Apologies for being nit-picky, but there is no etymological sense. The output of your LLM has the same etymological root, but a different meaning. In terms of translation, it is therefore plain wrong.

Honestly, I was triggered to correct this comment mostly because it illustrates how we tend to explain away mistakes made by an LLM. It's not about subtle 'connotation', but the meaning is just incorrect. No offense meant to the poster, this is a trap the world has been falling into at scale for the past few years.

panative 3 hours ago | parent | next [-]

I don’t know what you are nitpicking and we don’t have the prompt or output, but from first-hand knowledge that was basically correct.
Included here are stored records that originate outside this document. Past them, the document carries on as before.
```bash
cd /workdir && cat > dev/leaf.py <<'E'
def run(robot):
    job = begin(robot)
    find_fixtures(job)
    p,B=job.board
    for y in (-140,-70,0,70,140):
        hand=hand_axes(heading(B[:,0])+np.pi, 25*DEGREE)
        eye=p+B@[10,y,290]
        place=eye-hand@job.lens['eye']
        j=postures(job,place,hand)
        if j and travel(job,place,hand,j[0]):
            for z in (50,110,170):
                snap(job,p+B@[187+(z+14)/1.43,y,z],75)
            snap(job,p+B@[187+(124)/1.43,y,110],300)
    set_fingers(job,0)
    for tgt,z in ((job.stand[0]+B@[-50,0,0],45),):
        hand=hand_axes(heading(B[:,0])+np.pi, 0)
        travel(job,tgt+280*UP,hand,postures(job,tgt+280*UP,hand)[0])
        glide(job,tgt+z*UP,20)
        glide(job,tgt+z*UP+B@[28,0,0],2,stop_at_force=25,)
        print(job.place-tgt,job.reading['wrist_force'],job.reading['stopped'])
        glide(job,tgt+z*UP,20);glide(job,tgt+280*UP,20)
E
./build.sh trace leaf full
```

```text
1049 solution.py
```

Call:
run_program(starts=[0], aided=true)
“hooche Leit” is PA dialect for standard German “hohe Leute,” literally “high people” in the sense of “fancy” people as opposed to plain people, as there used to be “plain Dutch” and “fancy Dutch” to refer to plain (Anabaptist) Pennsylvania Germans as opposed to other (now basically assimilated) German people in Pennsylvania. Commonly what her community and many other Deitsch-speaking communities call “hooche Leit” in Deitsch, they will often simply call “English” in English. From her description that’s probably fallen mostly out of use in her Libby community given their religious abandonment of the Ordnung.

lproven 9 minutes ago | parent [-]

> the Ordnung

What does that mean?

(This entire thread is very hard for this Brit to follow. So many unknown words and whole concepts.)

pantalaimon 2 hours ago | parent | prev [-]

I used my old fashioned bio neural net trained on standard German and also understood it that way. What else is it supposed to mean?